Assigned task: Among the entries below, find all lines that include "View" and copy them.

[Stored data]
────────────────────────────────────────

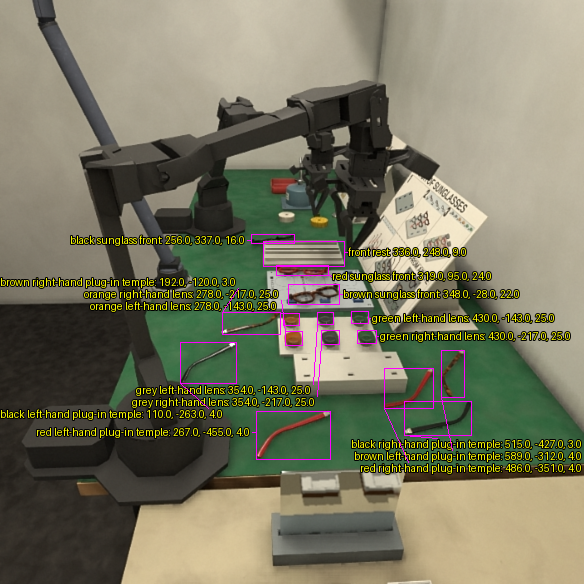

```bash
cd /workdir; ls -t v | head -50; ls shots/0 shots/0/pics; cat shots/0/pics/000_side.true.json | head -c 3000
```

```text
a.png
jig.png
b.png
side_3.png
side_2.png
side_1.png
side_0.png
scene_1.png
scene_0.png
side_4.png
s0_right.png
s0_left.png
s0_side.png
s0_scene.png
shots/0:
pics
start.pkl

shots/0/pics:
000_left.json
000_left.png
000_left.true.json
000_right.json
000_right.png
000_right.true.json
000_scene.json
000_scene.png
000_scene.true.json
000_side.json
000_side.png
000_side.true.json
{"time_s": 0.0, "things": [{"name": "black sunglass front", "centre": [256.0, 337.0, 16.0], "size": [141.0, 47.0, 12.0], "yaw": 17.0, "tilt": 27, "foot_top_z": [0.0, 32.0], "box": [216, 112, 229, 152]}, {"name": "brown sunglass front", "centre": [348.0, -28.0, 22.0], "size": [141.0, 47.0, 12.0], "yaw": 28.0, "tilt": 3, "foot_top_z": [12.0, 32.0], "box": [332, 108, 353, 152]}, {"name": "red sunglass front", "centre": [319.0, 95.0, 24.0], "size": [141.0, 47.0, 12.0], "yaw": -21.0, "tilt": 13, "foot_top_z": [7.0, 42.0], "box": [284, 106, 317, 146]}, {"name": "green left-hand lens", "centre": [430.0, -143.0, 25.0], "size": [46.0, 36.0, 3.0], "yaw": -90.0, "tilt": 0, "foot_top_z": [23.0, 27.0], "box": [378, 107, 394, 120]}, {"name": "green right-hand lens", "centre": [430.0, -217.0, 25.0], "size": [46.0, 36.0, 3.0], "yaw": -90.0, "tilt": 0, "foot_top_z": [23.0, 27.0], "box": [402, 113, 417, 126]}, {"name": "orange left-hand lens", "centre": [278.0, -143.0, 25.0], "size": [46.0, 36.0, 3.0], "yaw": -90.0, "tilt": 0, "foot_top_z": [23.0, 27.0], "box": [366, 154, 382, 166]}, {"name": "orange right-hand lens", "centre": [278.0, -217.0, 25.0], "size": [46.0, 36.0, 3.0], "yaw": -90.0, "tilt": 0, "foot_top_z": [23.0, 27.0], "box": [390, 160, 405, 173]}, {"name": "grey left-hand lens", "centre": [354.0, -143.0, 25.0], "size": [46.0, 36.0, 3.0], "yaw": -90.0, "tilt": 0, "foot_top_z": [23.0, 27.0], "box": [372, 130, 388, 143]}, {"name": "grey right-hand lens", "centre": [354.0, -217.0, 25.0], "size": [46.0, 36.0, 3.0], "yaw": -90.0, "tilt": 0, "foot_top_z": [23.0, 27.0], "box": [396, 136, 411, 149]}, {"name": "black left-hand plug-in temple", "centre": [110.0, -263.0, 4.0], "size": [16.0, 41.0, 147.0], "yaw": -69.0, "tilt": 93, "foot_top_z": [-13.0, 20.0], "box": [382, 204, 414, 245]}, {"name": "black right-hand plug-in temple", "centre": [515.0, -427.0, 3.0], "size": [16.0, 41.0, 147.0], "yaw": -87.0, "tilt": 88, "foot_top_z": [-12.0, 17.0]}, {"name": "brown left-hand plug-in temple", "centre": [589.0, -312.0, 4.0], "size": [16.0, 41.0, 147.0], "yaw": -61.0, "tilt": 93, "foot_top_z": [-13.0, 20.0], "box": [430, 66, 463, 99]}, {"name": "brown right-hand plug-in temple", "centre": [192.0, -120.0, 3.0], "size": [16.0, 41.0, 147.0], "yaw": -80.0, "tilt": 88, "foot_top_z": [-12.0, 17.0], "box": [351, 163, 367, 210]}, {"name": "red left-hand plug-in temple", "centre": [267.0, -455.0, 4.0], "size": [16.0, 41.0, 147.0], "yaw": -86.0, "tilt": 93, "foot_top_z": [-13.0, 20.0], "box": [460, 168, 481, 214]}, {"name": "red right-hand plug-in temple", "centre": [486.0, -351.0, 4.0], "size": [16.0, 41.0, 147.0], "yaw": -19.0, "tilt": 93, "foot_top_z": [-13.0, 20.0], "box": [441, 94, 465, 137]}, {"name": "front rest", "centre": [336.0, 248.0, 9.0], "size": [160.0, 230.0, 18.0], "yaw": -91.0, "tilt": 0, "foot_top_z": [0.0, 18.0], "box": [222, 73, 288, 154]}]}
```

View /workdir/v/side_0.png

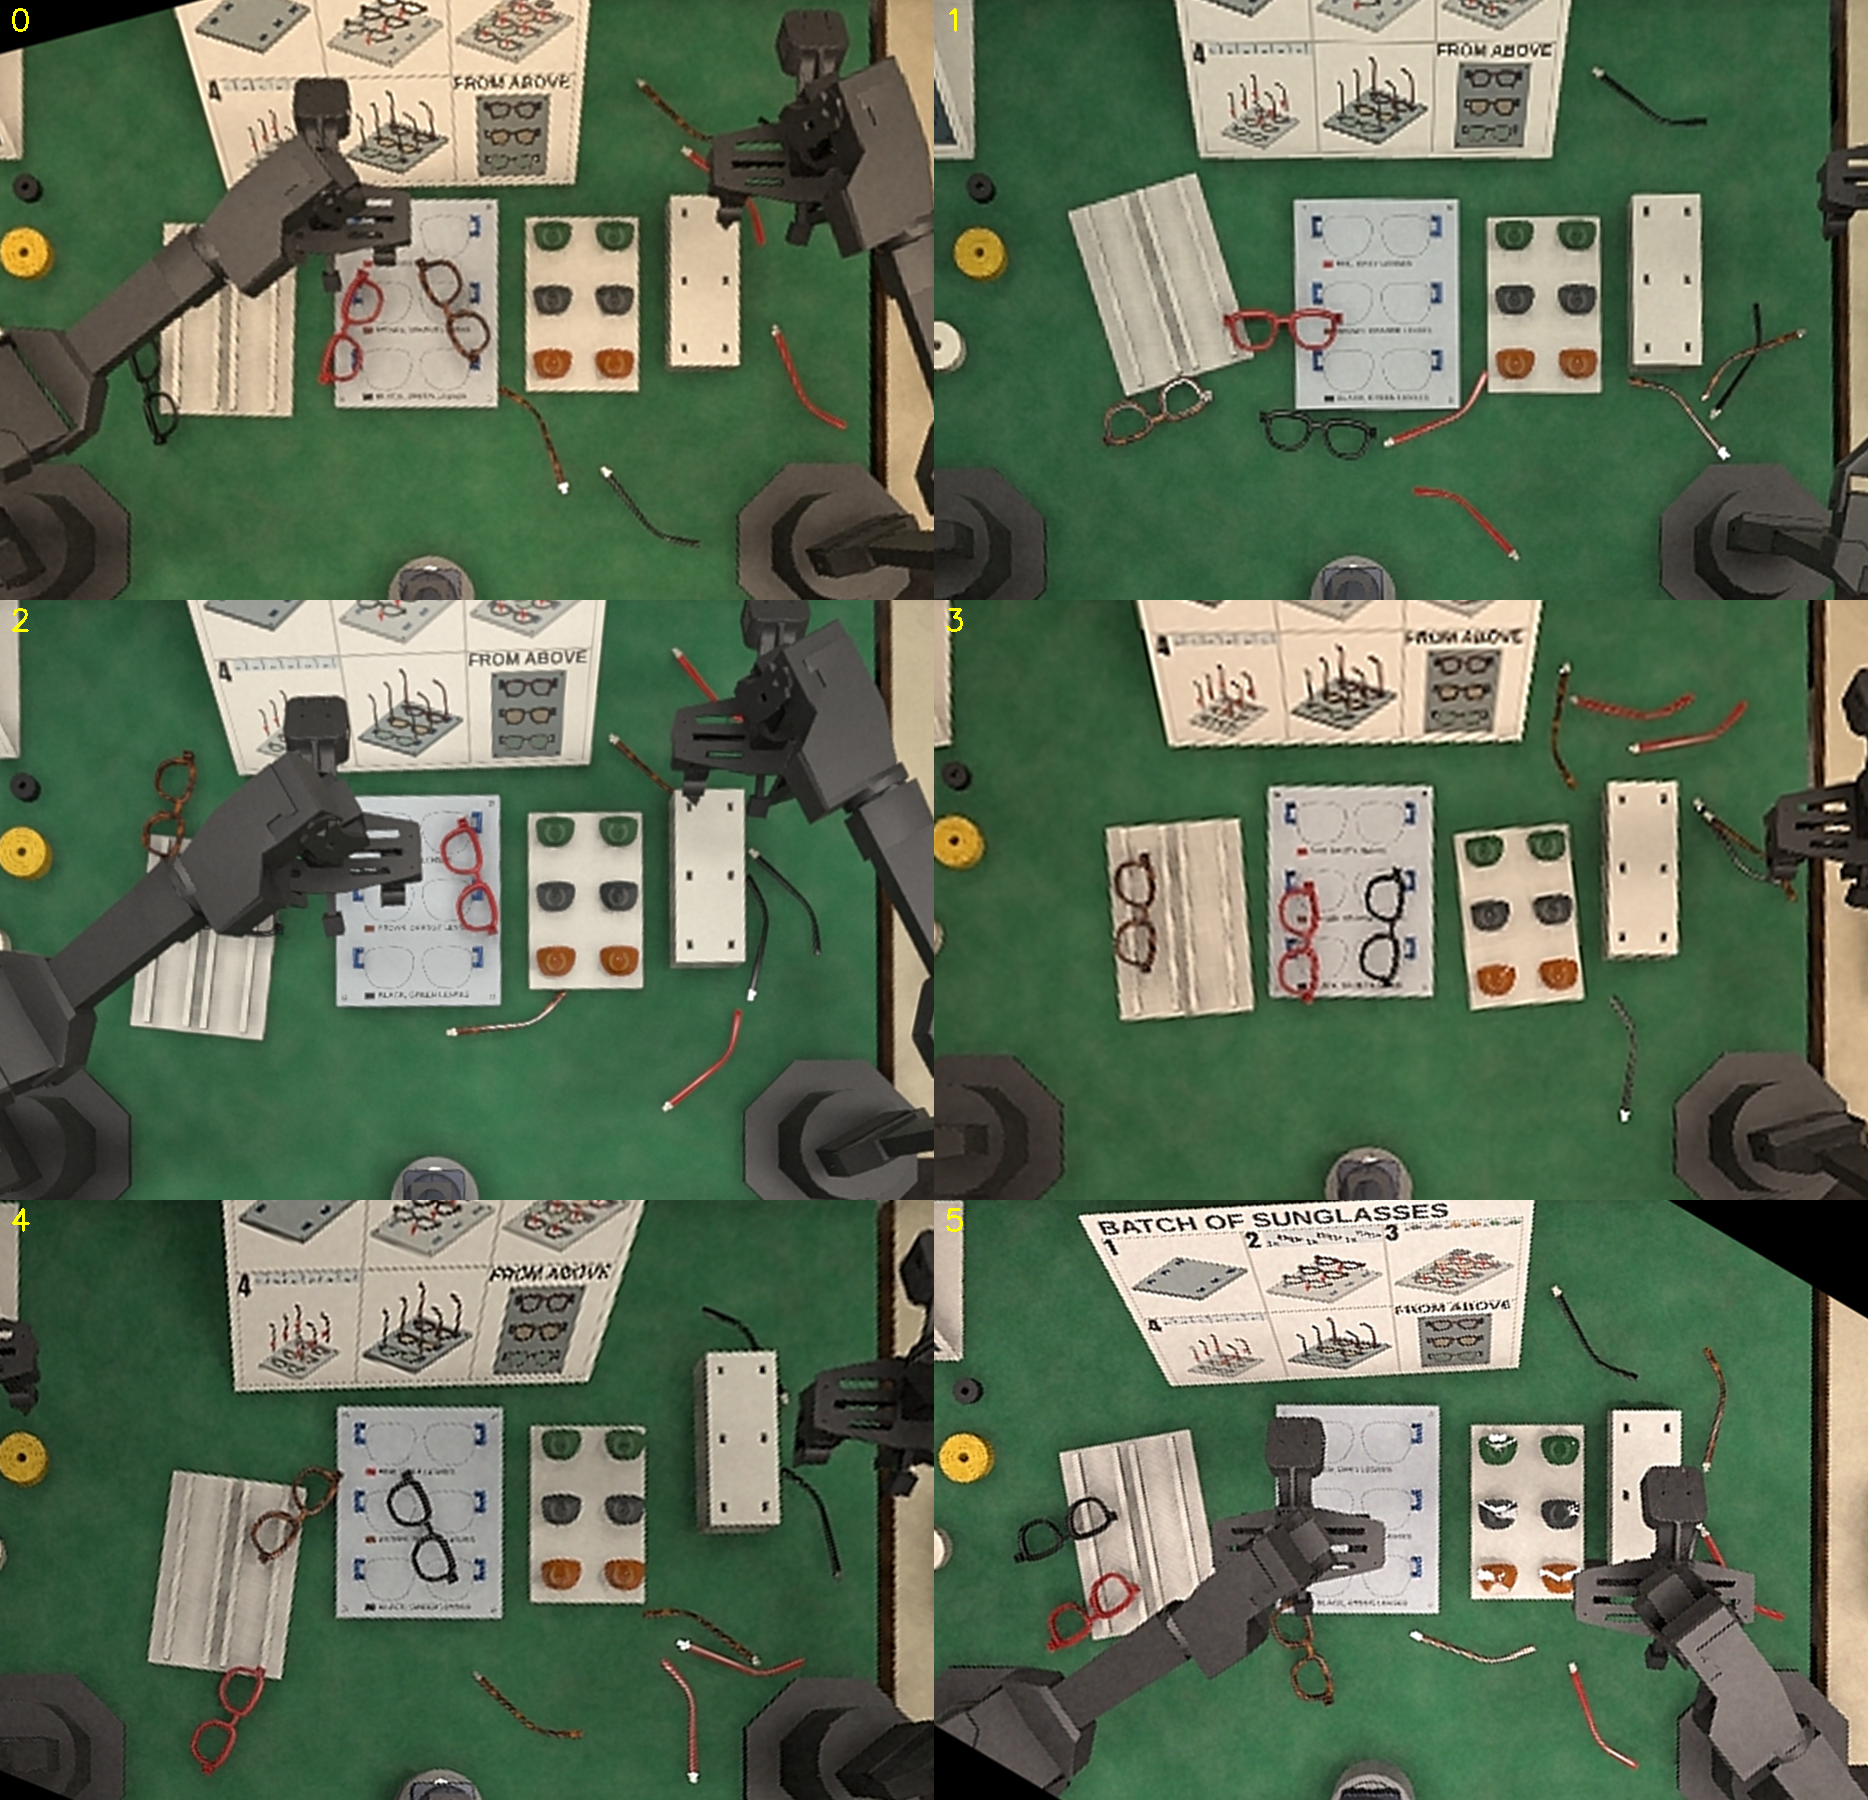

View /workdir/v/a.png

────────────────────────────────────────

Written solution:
View /workdir/v/side_0.png
View /workdir/v/a.png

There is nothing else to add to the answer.